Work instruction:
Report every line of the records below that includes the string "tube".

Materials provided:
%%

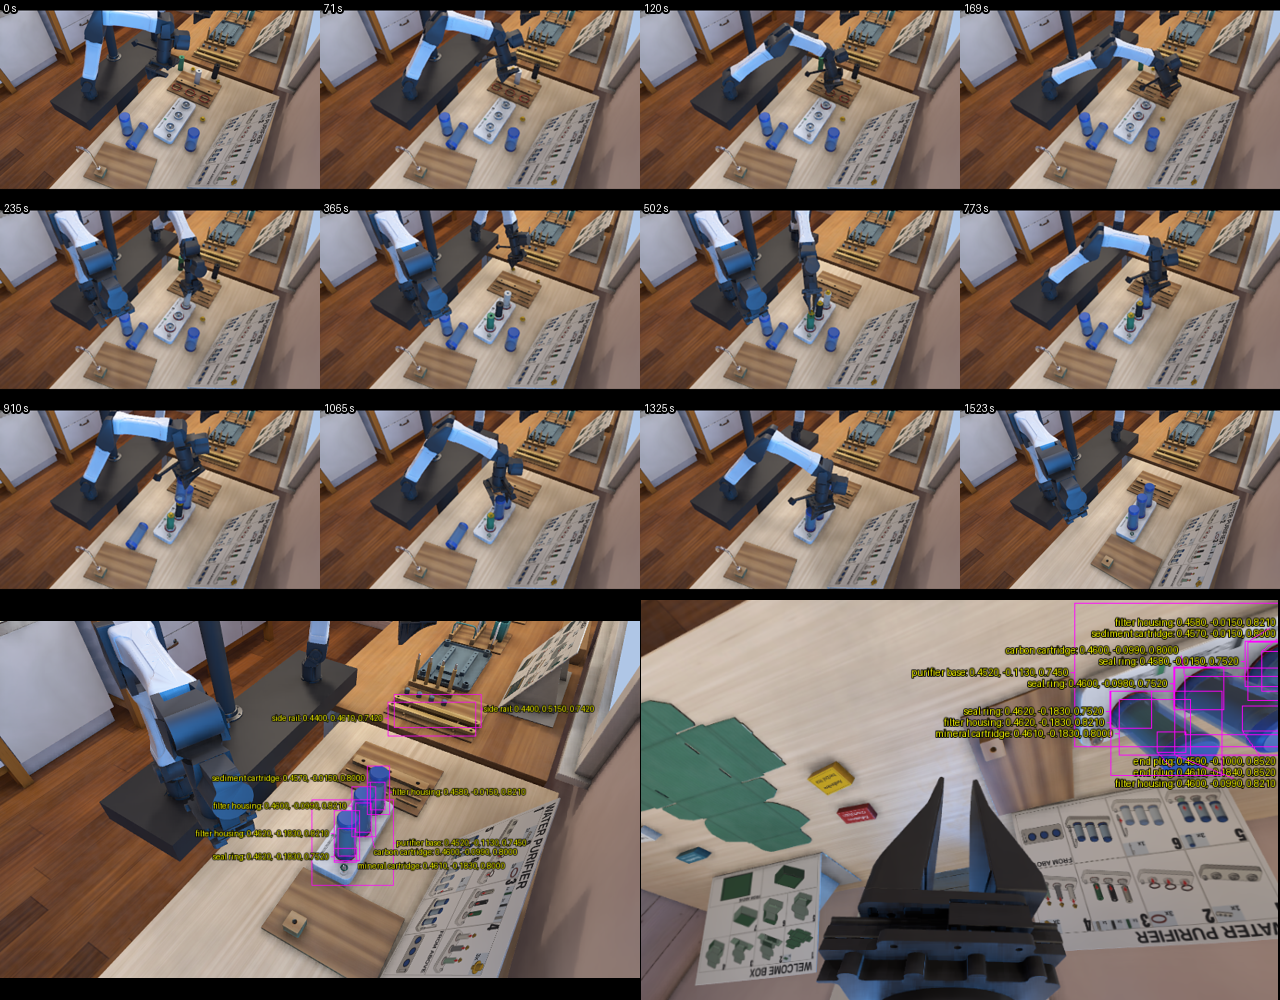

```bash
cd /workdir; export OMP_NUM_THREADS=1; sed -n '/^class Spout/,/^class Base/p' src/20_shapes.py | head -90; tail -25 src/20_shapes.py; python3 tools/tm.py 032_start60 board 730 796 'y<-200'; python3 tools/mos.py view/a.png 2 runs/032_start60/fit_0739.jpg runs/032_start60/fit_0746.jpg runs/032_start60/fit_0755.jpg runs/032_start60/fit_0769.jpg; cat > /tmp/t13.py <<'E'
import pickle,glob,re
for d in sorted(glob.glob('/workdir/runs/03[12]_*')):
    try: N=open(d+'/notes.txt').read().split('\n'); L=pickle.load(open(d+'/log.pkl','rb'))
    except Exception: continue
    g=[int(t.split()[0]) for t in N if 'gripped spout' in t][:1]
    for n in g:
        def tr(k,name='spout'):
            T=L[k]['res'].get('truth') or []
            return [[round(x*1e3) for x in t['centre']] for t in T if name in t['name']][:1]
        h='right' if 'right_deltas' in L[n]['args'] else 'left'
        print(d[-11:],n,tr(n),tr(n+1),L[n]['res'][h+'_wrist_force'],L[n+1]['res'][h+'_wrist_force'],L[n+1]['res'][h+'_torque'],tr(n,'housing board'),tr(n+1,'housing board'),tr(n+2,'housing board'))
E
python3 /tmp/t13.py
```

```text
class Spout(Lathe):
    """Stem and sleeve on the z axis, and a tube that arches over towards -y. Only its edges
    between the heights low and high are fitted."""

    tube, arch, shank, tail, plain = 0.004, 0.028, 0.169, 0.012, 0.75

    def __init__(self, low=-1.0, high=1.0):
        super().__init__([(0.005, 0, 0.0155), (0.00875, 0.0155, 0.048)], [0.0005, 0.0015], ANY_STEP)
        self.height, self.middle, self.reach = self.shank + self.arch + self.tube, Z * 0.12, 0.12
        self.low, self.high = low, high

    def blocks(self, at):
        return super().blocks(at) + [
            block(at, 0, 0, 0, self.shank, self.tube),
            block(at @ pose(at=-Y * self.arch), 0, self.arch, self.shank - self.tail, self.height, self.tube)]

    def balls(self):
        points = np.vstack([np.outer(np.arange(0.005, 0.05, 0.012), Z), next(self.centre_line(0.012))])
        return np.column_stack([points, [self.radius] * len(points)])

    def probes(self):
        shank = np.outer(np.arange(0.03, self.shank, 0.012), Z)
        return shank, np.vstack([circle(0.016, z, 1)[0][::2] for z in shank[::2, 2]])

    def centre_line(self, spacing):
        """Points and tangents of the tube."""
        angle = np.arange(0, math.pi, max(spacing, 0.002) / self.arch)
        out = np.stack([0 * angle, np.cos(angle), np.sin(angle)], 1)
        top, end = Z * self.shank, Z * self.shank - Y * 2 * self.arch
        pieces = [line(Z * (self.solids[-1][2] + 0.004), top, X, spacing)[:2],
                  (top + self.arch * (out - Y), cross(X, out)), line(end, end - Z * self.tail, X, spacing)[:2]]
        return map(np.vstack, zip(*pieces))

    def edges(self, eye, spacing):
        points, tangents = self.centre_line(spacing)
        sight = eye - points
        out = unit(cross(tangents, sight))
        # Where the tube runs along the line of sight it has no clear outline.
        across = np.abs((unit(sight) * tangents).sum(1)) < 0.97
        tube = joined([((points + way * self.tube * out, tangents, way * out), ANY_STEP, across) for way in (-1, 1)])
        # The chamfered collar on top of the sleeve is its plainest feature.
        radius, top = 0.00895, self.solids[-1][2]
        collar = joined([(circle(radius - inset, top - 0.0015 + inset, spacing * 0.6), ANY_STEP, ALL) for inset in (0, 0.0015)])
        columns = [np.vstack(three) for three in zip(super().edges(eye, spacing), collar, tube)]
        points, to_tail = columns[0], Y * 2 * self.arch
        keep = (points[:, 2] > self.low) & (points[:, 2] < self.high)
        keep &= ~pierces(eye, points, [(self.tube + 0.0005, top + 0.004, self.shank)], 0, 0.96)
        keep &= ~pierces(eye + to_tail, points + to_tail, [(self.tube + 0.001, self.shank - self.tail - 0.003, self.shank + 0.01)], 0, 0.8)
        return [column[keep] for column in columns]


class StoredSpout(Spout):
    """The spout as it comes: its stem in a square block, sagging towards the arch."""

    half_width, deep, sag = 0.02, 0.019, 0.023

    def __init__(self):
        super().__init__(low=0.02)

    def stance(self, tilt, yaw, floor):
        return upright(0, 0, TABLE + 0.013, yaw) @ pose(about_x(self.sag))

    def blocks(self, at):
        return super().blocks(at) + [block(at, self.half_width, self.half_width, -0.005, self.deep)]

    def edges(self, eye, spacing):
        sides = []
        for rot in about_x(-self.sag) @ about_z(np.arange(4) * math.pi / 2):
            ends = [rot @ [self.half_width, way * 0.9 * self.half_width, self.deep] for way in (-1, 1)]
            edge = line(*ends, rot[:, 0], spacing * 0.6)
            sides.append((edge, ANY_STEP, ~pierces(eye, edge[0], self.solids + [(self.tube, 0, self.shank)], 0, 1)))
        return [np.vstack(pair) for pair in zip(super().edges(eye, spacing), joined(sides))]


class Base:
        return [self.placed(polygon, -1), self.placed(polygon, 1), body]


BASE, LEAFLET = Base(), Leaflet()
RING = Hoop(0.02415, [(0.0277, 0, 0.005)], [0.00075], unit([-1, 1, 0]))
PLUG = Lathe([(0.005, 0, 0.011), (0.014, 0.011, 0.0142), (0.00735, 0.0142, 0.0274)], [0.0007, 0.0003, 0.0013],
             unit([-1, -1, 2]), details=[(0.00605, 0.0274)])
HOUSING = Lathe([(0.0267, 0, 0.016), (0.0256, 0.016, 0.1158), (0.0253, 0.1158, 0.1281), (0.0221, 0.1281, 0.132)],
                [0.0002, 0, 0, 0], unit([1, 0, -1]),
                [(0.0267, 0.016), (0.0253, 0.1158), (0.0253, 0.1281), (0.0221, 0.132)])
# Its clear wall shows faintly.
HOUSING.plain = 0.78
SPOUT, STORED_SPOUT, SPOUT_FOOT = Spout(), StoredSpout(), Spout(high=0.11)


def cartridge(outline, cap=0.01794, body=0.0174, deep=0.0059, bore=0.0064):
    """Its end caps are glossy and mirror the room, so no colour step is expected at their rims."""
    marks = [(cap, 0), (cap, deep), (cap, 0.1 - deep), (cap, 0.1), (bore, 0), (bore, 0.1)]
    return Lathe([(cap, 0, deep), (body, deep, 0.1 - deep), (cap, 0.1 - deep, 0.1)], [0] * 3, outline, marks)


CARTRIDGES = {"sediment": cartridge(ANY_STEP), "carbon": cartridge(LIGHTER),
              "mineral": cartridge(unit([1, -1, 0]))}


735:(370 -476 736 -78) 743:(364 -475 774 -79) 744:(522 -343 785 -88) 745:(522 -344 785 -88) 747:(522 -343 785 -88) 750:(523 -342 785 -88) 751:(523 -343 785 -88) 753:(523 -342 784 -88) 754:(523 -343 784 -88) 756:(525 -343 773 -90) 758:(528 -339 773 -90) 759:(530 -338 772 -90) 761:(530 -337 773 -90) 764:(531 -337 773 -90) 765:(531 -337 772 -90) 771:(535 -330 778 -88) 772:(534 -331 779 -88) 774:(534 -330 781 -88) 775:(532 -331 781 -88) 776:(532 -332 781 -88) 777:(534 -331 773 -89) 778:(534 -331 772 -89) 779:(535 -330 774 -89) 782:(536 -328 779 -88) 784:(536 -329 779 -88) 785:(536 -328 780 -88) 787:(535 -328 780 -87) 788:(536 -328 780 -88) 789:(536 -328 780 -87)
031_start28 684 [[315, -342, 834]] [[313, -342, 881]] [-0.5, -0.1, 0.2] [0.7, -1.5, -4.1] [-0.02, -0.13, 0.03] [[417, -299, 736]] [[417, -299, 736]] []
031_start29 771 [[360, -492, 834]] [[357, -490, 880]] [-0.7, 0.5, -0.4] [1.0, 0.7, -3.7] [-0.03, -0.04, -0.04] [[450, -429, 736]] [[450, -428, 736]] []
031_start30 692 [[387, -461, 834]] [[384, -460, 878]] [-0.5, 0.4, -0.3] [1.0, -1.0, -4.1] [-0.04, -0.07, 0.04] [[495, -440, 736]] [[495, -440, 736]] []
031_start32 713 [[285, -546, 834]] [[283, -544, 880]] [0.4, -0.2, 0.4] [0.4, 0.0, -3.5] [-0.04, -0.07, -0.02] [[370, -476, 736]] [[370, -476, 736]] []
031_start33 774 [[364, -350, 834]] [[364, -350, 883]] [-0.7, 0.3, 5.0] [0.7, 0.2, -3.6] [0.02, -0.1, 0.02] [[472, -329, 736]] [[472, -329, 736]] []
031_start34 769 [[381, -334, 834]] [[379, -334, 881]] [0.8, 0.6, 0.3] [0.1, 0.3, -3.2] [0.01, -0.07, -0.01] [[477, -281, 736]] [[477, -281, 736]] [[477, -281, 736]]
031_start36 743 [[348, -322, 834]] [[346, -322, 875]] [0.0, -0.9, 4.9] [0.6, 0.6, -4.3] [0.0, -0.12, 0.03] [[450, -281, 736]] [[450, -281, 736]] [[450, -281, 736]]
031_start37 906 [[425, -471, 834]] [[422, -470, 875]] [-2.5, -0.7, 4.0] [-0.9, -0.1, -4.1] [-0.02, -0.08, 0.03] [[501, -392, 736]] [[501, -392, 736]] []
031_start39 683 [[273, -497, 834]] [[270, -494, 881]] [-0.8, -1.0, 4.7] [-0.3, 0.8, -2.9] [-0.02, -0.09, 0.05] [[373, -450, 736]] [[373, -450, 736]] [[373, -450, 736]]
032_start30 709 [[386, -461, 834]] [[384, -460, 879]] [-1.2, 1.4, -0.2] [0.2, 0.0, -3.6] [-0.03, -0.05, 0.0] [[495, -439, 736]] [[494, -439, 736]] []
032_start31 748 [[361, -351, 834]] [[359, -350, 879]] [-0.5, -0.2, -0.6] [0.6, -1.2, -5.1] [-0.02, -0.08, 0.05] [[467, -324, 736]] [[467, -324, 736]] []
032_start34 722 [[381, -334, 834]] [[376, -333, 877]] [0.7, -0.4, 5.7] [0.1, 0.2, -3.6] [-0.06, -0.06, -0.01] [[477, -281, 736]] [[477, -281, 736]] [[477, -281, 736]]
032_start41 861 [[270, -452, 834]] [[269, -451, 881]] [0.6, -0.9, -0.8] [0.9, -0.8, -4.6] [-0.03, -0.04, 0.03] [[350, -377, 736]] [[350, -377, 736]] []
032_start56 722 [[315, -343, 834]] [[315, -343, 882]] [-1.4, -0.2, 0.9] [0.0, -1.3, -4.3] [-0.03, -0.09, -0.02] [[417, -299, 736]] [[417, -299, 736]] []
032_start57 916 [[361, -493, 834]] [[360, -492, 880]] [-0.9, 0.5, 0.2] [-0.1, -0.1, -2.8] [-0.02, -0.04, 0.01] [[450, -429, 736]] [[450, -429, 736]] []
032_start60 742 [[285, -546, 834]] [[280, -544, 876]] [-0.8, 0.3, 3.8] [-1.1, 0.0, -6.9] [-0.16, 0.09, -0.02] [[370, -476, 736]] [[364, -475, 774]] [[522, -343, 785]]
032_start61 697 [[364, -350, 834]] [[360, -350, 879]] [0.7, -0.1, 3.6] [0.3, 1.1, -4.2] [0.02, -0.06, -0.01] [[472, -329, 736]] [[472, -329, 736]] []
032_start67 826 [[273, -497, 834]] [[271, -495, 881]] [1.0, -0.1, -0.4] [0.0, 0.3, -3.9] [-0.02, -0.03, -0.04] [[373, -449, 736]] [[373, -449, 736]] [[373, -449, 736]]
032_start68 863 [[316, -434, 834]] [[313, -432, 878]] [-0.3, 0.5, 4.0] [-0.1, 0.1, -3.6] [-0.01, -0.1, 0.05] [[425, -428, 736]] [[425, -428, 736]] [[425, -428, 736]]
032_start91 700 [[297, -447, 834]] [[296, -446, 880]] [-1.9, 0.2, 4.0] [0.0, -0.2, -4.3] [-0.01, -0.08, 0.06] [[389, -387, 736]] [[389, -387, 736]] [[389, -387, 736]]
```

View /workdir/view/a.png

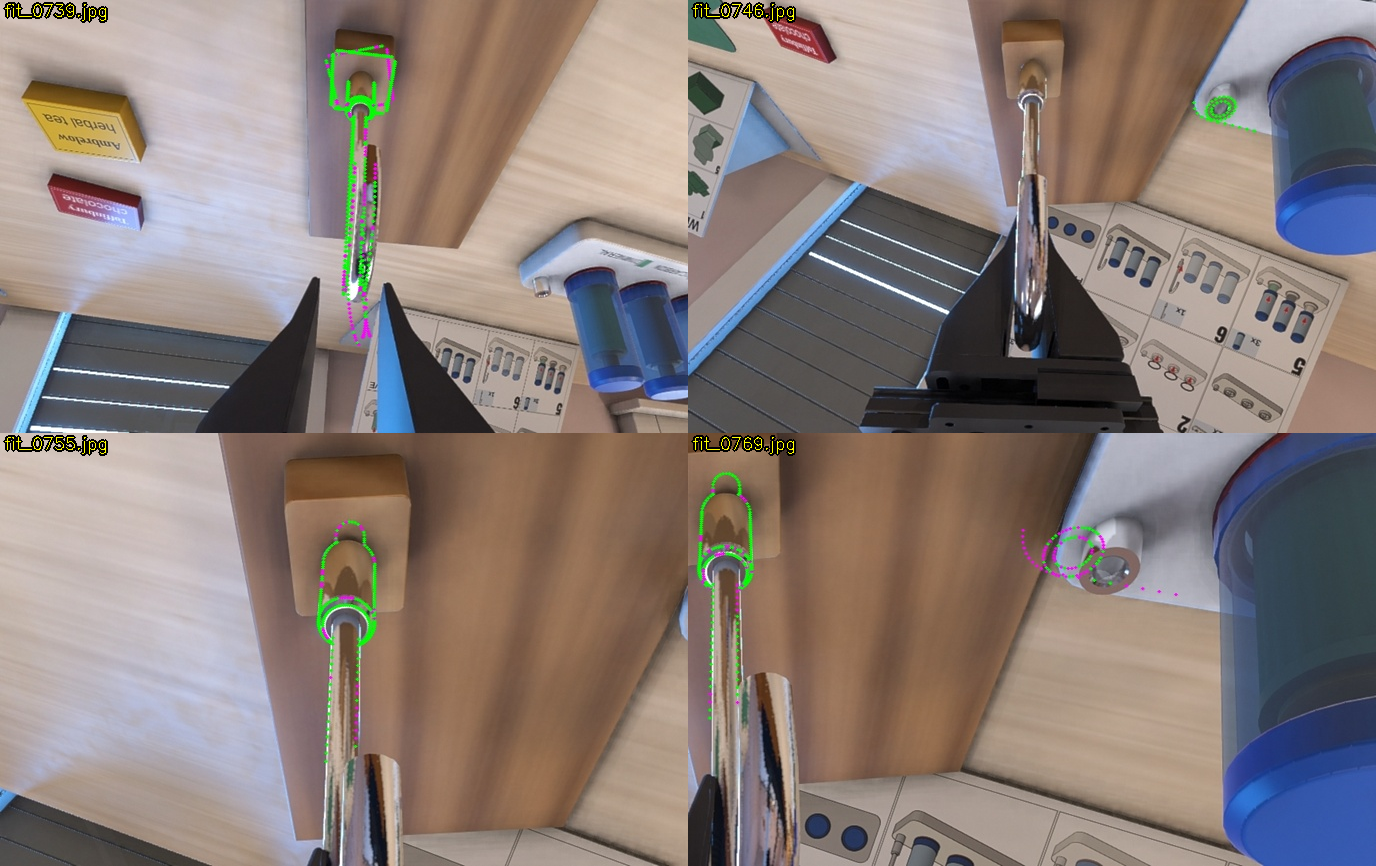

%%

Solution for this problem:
    """Stem and sleeve on the z axis, and a tube that arches over towards -y. Only its edges
    tube, arch, shank, tail, plain = 0.004, 0.028, 0.169, 0.012, 0.75
        self.height, self.middle, self.reach = self.shank + self.arch + self.tube, Z * 0.12, 0.12
            block(at, 0, 0, 0, self.shank, self.tube),
            block(at @ pose(at=-Y * self.arch), 0, self.arch, self.shank - self.tail, self.height, self.tube)]
        """Points and tangents of the tube."""
        # Where the tube runs along the line of sight it has no clear outline.
        tube = joined([((points + way * self.tube * out, tangents, way * out), ANY_STEP, across) for way in (-1, 1)])
        columns = [np.vstack(three) for three in zip(super().edges(eye, spacing), collar, tube)]
        keep &= ~pierces(eye, points, [(self.tube + 0.0005, top + 0.004, self.shank)], 0, 0.96)
        keep &= ~pierces(eye + to_tail, points + to_tail, [(self.tube + 0.001, self.shank - self.tail - 0.003, self.shank + 0.01)], 0, 0.8)
            sides.append((edge, ANY_STEP, ~pierces(eye, edge[0], self.solids + [(self.tube, 0, self.shank)], 0, 1)))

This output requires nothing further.